Frequency
Directed by Gregory Hoblit
Written by Toby Emmerich

Starring Dennis Quaid, Jim Caviezel

 

Frequency

"Frequency" is the latest in that long and often honorable line of unforeseen-consequences-of-time-travel stories, the ones that used to be a mainstay of early sci-fi magazines, where the pin dropped by mistake years before changes all life on the planet into a) a fascist dictatorship, or b) an agrarian paradise, and the hero's task is to reinvent history so that everything comes out all right again.

Here it isn't the pin that dropped but a conflation of sunspots and the aurora borealis, that supposedly happened in New York in October 1969, in the middle of the world series between the Mets and the Orioles, and again in 1999. It seems that in 1969, New York City fireman Frank Sullivan (Dennis Quaid, with the kind of ersatz Queens accent that only a Hollywood voice coach could produce) died in a warehouse fire, leaving his wife, nurse Julia (Elizabeth Mitchell) and 6-year-old son John (Jim Caviezel). But thirty years later, in 1999, the sunspots encourage John, who grew up to be a city detective and still lives in the old house, to haul out his dad's old ham radio, and guess what -- he reconnects with his dad, who's back in 1969, just a day before the fire.
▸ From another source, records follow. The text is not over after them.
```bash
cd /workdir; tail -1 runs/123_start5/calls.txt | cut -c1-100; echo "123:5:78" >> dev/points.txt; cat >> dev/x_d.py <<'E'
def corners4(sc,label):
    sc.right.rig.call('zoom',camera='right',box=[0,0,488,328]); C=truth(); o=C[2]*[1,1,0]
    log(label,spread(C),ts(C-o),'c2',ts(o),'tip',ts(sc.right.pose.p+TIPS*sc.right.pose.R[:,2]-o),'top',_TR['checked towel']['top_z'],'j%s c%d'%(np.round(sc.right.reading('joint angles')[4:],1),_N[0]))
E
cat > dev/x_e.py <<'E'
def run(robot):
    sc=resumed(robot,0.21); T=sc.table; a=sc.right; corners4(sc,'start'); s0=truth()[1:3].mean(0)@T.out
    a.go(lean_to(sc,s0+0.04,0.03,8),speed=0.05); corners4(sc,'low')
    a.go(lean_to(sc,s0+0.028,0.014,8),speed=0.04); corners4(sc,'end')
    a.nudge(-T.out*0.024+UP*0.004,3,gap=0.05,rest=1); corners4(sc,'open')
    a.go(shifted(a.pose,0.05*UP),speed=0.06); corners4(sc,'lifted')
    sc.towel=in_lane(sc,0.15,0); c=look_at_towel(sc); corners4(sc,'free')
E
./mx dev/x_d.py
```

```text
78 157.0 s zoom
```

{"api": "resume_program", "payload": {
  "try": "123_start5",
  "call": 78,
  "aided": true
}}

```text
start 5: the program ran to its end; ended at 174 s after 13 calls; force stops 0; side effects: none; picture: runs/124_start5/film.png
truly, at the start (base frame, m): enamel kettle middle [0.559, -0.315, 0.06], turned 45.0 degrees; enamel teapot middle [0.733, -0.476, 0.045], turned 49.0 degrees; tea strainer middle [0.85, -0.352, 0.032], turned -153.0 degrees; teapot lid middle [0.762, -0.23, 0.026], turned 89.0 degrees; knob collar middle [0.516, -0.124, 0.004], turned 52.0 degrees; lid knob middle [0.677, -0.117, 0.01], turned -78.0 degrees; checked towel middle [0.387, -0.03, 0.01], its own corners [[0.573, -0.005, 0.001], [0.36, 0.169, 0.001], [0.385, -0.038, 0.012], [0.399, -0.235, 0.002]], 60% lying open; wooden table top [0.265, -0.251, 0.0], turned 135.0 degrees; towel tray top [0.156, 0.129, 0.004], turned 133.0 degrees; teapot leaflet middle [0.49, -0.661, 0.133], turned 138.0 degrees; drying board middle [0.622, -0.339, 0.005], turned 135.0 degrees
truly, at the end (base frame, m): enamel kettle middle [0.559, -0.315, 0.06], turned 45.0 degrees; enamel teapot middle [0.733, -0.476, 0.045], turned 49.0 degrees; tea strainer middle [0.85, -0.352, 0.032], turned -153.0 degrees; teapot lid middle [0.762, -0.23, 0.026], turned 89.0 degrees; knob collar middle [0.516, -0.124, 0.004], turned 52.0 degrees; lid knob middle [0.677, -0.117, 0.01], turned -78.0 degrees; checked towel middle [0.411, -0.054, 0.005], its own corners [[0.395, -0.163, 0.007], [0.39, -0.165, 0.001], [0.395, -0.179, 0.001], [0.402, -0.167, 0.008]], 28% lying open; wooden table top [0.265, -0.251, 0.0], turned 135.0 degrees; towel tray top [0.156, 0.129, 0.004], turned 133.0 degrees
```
Now it happens that young John, who read the news stories of his father's death, learned that if Frank had chosen another route out of the burning warehouse he would have survived. So via ham radio he tells his dad this, and, uh-oh, history is changed forever, because when that alarm comes Dad chooses the new escape route and lives to tell the tale. But does he? He's not around now, thirty years later. What did happen to him?

And there's more. It seems there was a serial killer at work back then, murdering nurses in what the tabloids called the 'Nightingale murders.' And one of those he targeted was, guess who, nurse Julia. And if father and son, working together across the time warp, don't find the killer before he gets to Julia, and before the aurora dies down again, God only knows what kind of reality we'll end up with.

So this is a kind of Chinese-box story, where there are levels within levels, and each one changes reality. In fact, in the family photo that John keeps on his desk, the figures in it keep popping in and out of frame as each action changes every subsequent action. People seem to live and die and live again every five minutes, according to what the son and father are doing to solve the serial killings.

The whole thing has actually been reasonably well thought out by writer Toby Emmerich and director Gregory Hoblit, and probably has perfect internal logic, though you couldn't prove it by me, since I got lost somewhere in the fourth or fifth of the alternate-reality plots, which also call for overcoming skepticism by elder police supervisor Satch (Andre Braugher) who can only be convinced by the uncanny predictions, made by Jim in the future, of what's going to happen in each of the 1969 series games.

The performances are an odd mixture, with Quaid relentlessly manic throughout and Caviezel just as relentlessly depressed. There are a couple of nicely inserted in-jokes, including one where the adult John gives his childhood playmate a stock tip across the years (Yahoo) which ultimately makes him rich. The story itself is burdened with an overload of MTV-type shots and edits, that just serve to clutter up the film, but the sequences of Frank in the fire are amazingly powerful and frightening, as is a confrontation between the serial killer and, not Frank, but John, at the police station. Don't ask.